While its Oxford Road site is renovated, the ever-innovative Contact theatre is staging productions at partner venues. Hence this co-production with Ockham’s Razor, one of the leaders of British Circus Theatre, takes place in the massive, yet enormously underused, Upper Campfield Market Hall.

With its height and space, it’s an ideal choice for an aerial theatre show, with a thrilling sense of intimacy lent to proceedings by having the audience seated circus-style around a stage marked out by a series of metallic beams stretching to the lofty ceiling.

The double-bill opens with Switch, an admirably inventive piece devised by nine young performers along with Charlotte Mooney and Tina Koch, the artistic directors of Ockham’s Razor. To a live soundtrack composed and played by Bellatrix, the nine dancers, using wooden staffs, switch back and forth from threatening martial art moves to more playful activities, with the youthful cast demonstrating impressive technique and enthusiasm.
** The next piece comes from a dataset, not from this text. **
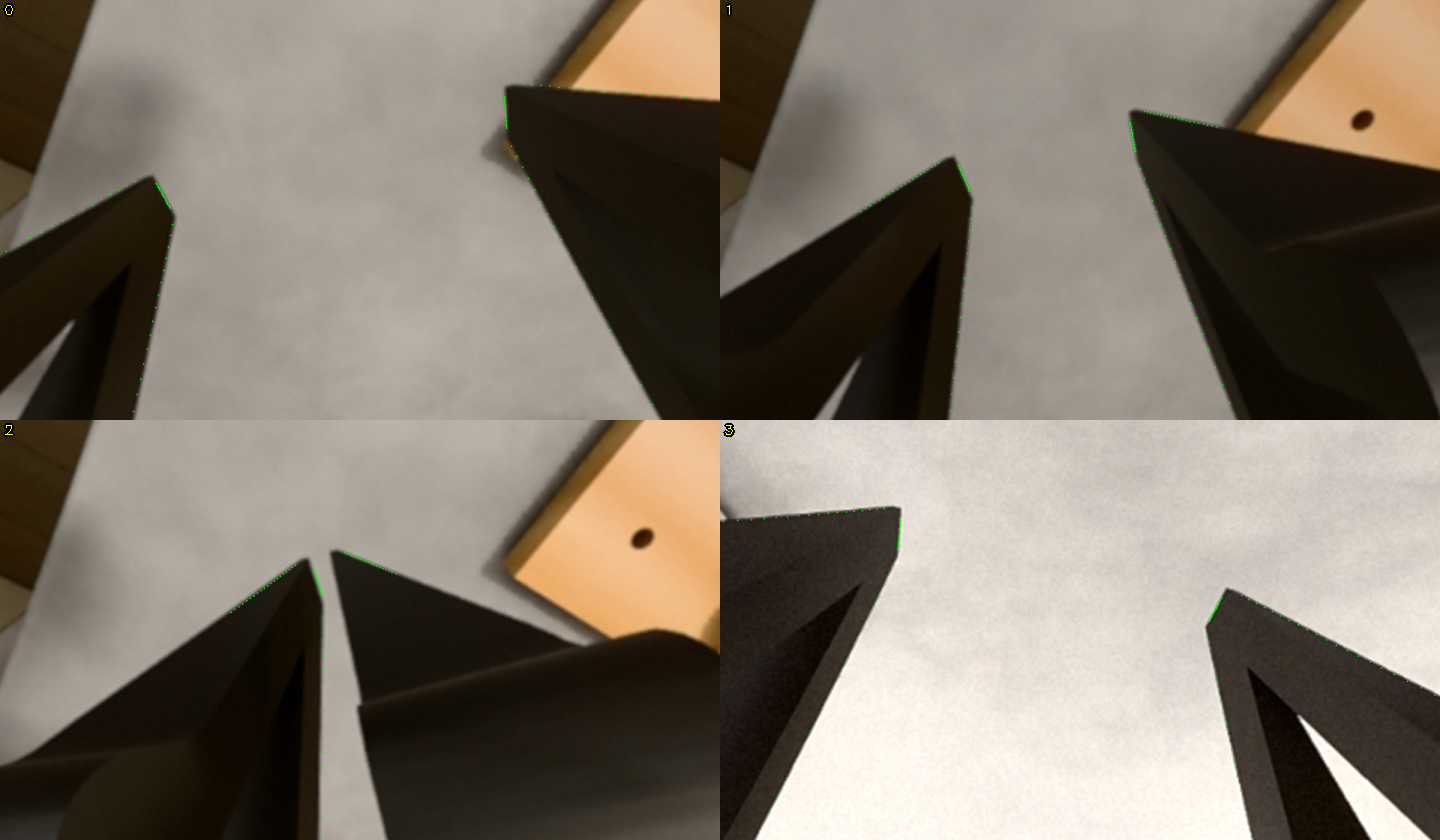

Although the piece is quite capable of standing alone, its cleverness becomes more apparent once the audience has subsequently seen Tipping Point.

Tipping Point - Image by MarkDawsonPhotographyDevised and performed by Sadiq Ali, Alex Harvey, Emily Nicholl, Telma Pinto and Steve Ryan – and again directed by Mooney and Koch – Tipping Point is an exhilarating, touching, playful and often funny show in which the impressive aerial acrobatics are used to explore issues of trust and betrayal, with a hint of sexual politics.

It’s thrilling and nerve-racking to watch, with the many and various acrobatic moments structured as a series of challenges between the performers. Although humour is skilfully mixed with the danger, it’s increasingly apparent that, skilled as the five aerialists may be, they each depend on the help, support and, yes, love of their colleagues to achieve their impressive feats.

The set-up is deceptively simple with the only props a series of heavy metal poles about 18 feet in length, poles with which the aerialists constantly interact as if they were other characters. They are also used to form the chalk circle within which they perform, apparently a reflection of the creation in pagan magic ‘of a safe and sacred enclave which at once offers protection from external forces and creates a portal through which to encounter them’.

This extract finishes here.